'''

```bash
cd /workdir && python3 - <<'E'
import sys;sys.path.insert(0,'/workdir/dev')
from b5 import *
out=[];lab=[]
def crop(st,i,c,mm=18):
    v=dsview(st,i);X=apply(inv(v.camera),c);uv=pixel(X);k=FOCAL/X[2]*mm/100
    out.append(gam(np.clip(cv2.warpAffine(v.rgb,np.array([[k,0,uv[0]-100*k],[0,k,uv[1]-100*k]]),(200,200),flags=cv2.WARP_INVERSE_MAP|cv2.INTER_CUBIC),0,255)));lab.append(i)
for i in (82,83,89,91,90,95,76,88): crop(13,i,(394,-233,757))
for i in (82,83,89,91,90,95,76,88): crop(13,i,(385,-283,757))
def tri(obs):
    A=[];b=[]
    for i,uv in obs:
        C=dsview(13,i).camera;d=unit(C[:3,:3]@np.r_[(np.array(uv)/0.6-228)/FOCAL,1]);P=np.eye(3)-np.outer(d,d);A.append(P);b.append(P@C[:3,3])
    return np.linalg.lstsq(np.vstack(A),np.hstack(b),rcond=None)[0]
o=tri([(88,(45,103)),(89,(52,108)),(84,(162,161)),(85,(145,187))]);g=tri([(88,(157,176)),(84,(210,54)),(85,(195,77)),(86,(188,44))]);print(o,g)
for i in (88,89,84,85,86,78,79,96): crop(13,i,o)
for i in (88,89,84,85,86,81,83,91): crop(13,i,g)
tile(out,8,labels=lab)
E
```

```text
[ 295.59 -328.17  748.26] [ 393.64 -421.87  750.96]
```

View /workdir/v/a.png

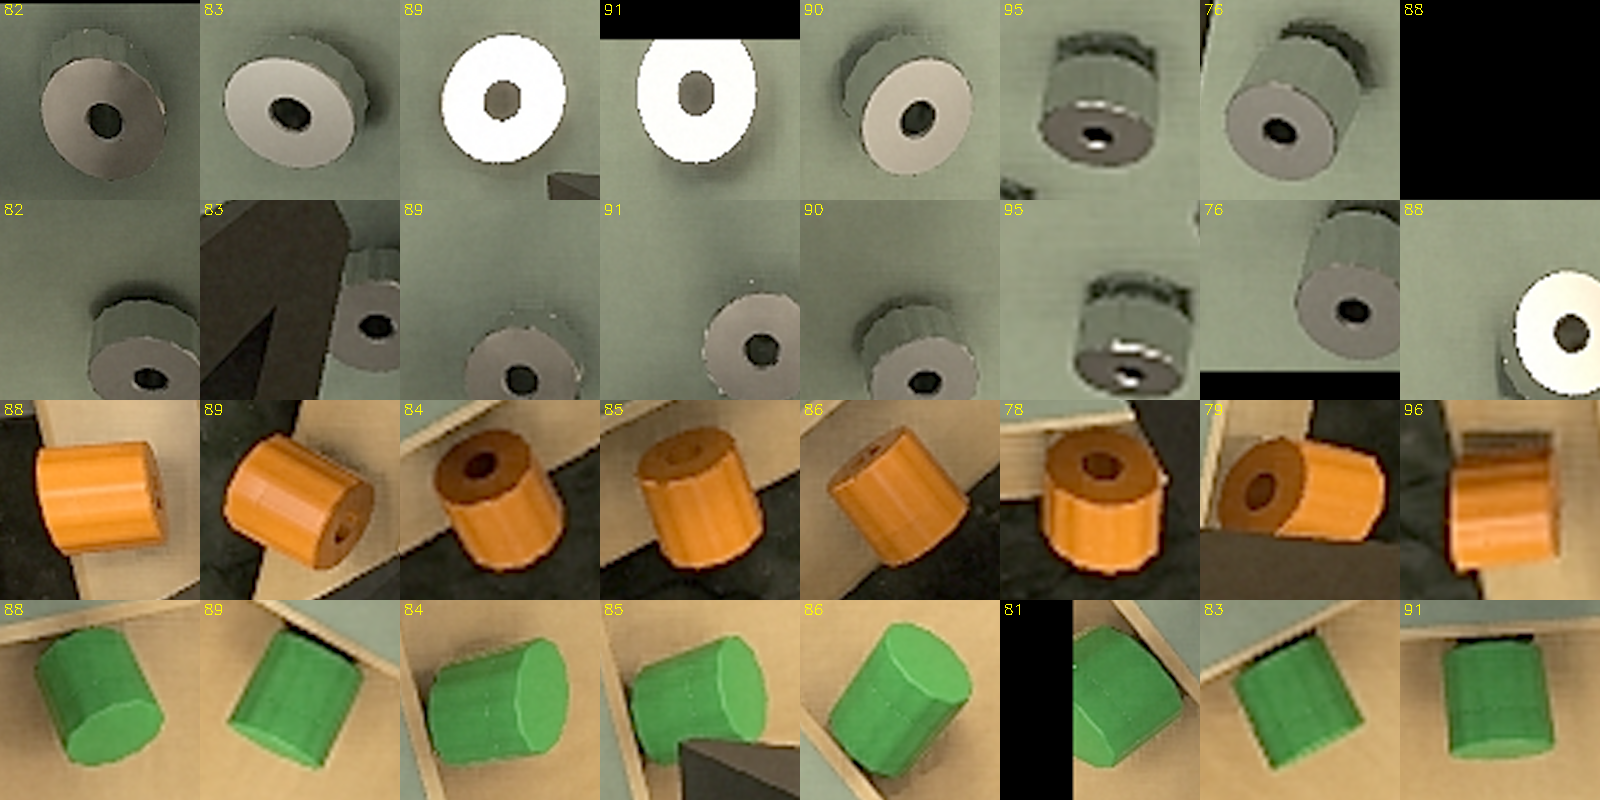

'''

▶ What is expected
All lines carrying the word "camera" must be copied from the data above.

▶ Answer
    v=dsview(st,i);X=apply(inv(v.camera),c);uv=pixel(X);k=FOCAL/X[2]*mm/100
        C=dsview(13,i).camera;d=unit(C[:3,:3]@np.r_[(np.array(uv)/0.6-228)/FOCAL,1]);P=np.eye(3)-np.outer(d,d);A.append(P);b.append(P@C[:3,3])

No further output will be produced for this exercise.